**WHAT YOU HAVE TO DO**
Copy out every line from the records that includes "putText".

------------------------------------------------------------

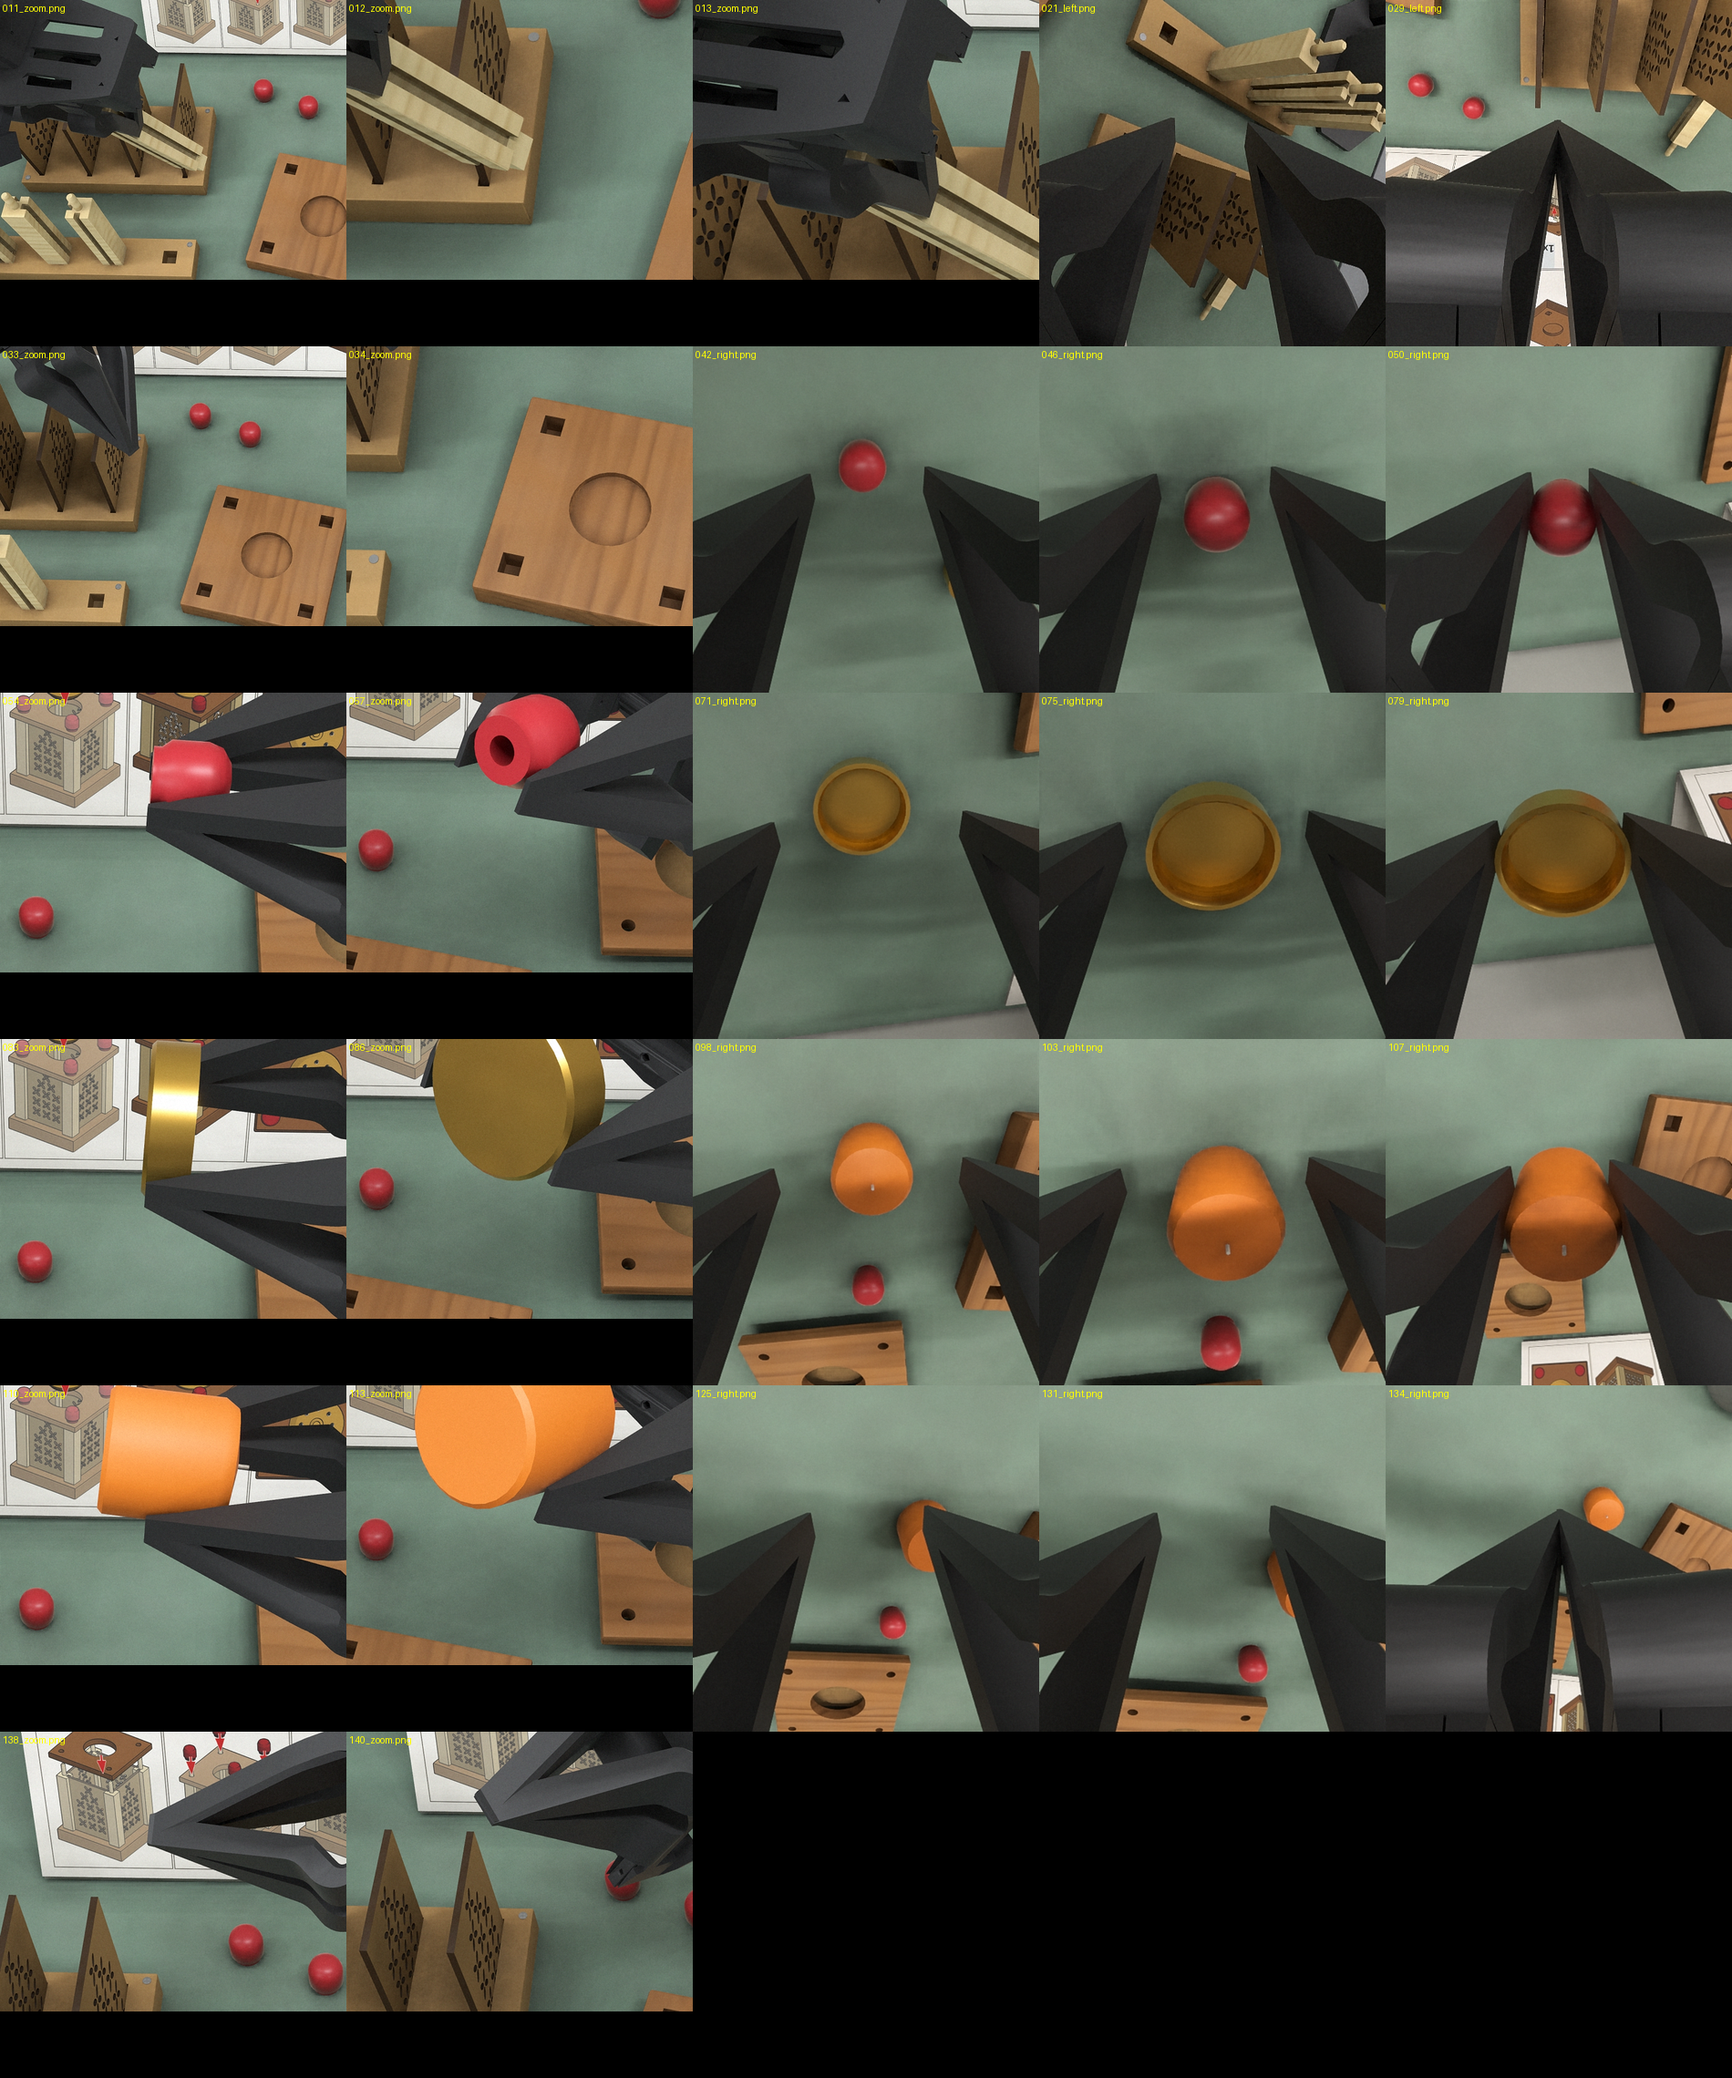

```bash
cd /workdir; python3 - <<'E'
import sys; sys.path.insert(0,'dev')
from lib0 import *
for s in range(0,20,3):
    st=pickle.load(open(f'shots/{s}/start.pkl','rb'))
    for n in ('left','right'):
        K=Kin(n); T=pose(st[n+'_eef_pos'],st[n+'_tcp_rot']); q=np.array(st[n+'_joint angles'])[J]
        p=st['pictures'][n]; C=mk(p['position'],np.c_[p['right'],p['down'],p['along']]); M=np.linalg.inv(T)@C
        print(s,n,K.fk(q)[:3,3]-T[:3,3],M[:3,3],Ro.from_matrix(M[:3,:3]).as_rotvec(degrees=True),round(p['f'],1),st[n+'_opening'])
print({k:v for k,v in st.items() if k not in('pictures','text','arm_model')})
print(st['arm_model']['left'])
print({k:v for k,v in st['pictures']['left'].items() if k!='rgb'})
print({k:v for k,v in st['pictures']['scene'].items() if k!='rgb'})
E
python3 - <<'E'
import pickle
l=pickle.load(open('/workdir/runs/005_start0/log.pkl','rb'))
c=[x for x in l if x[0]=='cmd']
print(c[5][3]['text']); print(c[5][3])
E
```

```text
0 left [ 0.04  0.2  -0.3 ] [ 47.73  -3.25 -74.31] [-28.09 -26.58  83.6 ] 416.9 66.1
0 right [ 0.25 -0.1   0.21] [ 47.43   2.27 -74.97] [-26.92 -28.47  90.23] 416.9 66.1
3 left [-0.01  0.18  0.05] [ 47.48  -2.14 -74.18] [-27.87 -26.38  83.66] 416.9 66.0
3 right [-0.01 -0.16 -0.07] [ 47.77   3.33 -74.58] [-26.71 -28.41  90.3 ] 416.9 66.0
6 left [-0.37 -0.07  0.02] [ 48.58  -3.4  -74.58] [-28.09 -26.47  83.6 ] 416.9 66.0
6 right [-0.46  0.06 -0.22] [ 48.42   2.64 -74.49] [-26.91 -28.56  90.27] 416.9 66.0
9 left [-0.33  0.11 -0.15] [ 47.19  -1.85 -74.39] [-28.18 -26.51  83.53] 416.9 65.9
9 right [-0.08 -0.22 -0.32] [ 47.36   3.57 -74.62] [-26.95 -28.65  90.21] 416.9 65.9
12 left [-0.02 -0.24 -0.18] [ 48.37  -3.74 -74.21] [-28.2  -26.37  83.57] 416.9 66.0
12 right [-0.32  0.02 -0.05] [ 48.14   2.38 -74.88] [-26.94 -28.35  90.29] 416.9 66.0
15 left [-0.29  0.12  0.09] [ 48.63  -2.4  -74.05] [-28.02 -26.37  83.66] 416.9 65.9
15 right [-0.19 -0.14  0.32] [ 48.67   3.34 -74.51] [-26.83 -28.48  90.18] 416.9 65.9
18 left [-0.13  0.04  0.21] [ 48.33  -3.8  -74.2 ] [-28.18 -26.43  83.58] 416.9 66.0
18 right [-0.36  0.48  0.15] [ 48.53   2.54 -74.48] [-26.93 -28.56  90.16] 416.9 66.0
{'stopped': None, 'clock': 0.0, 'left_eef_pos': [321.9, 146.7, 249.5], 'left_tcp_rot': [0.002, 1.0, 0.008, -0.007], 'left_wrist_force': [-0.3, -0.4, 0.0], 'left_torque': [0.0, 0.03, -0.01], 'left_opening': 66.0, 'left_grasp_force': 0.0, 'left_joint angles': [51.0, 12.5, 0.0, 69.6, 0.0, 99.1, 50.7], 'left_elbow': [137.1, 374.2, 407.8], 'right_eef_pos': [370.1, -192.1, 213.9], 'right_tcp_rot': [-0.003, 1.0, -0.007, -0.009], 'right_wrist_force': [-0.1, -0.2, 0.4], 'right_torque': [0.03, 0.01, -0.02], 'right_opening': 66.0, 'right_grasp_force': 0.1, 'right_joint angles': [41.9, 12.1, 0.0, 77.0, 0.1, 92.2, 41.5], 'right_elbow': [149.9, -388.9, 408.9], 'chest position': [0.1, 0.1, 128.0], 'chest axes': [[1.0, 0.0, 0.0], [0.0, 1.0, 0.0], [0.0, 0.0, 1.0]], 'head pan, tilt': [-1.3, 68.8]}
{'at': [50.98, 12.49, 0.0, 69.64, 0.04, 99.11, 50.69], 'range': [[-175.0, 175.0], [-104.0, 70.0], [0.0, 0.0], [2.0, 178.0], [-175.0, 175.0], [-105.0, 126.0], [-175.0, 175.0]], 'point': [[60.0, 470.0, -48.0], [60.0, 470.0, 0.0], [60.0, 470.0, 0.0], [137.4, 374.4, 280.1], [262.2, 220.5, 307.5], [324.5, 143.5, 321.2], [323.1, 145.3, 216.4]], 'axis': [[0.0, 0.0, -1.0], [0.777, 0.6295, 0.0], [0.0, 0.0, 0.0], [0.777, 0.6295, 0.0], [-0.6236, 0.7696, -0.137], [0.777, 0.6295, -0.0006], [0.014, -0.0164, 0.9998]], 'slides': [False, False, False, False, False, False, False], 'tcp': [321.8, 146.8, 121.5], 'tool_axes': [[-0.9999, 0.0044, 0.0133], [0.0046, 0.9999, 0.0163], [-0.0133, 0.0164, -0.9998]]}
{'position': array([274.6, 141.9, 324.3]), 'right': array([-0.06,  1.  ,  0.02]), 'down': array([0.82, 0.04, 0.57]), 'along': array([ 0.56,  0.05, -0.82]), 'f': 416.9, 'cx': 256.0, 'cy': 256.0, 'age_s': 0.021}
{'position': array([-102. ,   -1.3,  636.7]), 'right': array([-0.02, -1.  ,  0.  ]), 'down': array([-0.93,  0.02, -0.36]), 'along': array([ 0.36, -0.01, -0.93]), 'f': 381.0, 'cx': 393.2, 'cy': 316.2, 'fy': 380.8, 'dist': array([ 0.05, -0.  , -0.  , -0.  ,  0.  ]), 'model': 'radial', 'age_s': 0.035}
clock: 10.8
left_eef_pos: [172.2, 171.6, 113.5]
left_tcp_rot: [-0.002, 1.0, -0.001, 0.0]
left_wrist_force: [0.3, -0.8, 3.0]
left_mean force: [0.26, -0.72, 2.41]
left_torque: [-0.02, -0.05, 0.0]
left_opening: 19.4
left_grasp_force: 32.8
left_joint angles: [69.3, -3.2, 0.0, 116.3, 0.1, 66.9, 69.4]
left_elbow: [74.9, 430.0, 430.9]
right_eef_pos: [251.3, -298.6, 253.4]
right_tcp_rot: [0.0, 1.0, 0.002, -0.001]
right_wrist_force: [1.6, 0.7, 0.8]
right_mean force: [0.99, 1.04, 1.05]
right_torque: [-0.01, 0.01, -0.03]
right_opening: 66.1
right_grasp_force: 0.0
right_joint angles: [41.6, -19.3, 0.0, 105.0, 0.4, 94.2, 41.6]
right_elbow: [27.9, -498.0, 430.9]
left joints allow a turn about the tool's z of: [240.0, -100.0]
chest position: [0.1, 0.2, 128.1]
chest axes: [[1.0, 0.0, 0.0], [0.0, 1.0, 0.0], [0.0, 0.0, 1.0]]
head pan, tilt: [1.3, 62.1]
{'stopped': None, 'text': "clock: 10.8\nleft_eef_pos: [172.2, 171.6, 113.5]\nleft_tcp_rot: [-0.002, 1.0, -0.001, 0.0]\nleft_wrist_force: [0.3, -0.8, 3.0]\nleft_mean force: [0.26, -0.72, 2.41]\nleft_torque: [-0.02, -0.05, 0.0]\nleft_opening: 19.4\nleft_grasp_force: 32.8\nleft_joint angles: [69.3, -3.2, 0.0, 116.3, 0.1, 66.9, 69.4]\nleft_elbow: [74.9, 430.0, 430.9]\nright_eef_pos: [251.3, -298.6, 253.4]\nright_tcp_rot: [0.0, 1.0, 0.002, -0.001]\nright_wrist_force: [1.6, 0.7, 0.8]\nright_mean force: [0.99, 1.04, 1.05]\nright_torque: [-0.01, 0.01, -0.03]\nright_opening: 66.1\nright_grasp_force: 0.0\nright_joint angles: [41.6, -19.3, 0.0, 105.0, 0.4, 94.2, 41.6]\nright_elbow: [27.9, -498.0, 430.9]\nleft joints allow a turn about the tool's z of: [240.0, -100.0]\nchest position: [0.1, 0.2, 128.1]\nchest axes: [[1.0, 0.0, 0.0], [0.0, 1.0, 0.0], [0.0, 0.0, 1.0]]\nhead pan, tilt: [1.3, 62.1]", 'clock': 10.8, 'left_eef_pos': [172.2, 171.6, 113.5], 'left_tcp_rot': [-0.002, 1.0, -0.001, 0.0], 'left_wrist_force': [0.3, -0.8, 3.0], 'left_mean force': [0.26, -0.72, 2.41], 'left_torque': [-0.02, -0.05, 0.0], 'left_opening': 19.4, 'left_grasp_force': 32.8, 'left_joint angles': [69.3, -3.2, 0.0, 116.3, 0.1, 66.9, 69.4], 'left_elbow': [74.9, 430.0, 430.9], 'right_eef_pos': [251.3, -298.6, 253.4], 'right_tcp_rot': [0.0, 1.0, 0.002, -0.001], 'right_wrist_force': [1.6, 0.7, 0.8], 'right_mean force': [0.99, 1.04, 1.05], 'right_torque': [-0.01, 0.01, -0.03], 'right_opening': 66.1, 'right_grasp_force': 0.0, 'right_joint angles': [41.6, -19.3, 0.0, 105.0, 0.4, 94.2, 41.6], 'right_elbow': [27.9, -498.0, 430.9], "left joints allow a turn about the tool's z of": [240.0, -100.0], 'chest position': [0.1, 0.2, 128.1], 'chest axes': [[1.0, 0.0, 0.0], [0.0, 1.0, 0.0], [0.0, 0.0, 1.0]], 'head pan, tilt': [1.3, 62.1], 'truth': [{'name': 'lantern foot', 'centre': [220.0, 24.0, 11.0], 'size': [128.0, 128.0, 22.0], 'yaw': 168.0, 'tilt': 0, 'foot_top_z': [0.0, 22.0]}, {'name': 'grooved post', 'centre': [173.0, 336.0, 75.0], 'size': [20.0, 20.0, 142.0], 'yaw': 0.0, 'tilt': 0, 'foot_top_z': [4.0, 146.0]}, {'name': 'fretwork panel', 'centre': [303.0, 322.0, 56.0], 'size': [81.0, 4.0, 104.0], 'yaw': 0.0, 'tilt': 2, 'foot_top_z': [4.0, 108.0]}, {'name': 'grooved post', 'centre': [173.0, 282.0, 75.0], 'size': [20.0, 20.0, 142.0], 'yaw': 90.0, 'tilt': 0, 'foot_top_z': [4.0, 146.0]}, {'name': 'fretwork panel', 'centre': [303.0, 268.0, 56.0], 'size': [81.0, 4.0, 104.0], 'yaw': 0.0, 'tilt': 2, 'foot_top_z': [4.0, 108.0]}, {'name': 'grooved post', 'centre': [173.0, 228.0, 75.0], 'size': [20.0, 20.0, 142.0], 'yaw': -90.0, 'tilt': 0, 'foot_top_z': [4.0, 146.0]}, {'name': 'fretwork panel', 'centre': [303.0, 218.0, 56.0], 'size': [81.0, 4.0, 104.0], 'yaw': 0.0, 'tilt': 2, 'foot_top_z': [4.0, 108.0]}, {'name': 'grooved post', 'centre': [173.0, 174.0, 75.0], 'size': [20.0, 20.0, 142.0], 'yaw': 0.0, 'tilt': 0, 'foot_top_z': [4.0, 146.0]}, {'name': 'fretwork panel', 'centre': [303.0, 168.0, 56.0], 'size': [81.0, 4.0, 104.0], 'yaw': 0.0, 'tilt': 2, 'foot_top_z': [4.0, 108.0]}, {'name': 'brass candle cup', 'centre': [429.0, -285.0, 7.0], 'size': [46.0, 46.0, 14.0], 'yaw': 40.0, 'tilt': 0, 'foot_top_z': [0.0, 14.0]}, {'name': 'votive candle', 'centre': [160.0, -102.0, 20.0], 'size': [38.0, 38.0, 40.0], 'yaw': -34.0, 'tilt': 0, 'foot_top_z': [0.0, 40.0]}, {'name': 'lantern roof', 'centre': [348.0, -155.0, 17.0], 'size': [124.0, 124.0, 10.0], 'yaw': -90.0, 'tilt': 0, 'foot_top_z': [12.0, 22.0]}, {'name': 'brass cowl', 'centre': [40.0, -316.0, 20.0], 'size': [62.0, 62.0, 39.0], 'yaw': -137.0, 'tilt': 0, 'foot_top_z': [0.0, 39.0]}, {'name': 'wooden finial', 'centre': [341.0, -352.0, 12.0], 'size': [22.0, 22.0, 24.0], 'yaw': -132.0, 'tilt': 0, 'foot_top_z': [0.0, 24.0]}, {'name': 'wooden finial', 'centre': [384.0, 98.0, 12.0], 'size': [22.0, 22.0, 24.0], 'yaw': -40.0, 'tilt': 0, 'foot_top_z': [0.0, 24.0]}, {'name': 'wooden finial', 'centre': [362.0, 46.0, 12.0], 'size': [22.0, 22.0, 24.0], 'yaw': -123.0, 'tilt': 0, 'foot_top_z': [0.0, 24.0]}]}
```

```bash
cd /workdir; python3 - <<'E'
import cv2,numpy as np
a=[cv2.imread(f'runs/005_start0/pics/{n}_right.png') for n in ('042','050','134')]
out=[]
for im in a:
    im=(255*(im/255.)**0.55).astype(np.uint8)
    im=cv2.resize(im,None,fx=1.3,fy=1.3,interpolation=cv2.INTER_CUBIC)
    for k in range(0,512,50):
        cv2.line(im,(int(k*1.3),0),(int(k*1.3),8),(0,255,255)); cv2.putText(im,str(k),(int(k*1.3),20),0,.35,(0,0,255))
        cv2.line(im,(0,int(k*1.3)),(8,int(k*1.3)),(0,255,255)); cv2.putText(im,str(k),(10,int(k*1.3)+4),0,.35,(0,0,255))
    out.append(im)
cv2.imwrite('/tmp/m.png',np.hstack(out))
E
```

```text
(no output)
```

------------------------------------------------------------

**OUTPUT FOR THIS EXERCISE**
        cv2.line(im,(int(k*1.3),0),(int(k*1.3),8),(0,255,255)); cv2.putText(im,str(k),(int(k*1.3),20),0,.35,(0,0,255))
        cv2.line(im,(0,int(k*1.3)),(8,int(k*1.3)),(0,255,255)); cv2.putText(im,str(k),(10,int(k*1.3)+4),0,.35,(0,0,255))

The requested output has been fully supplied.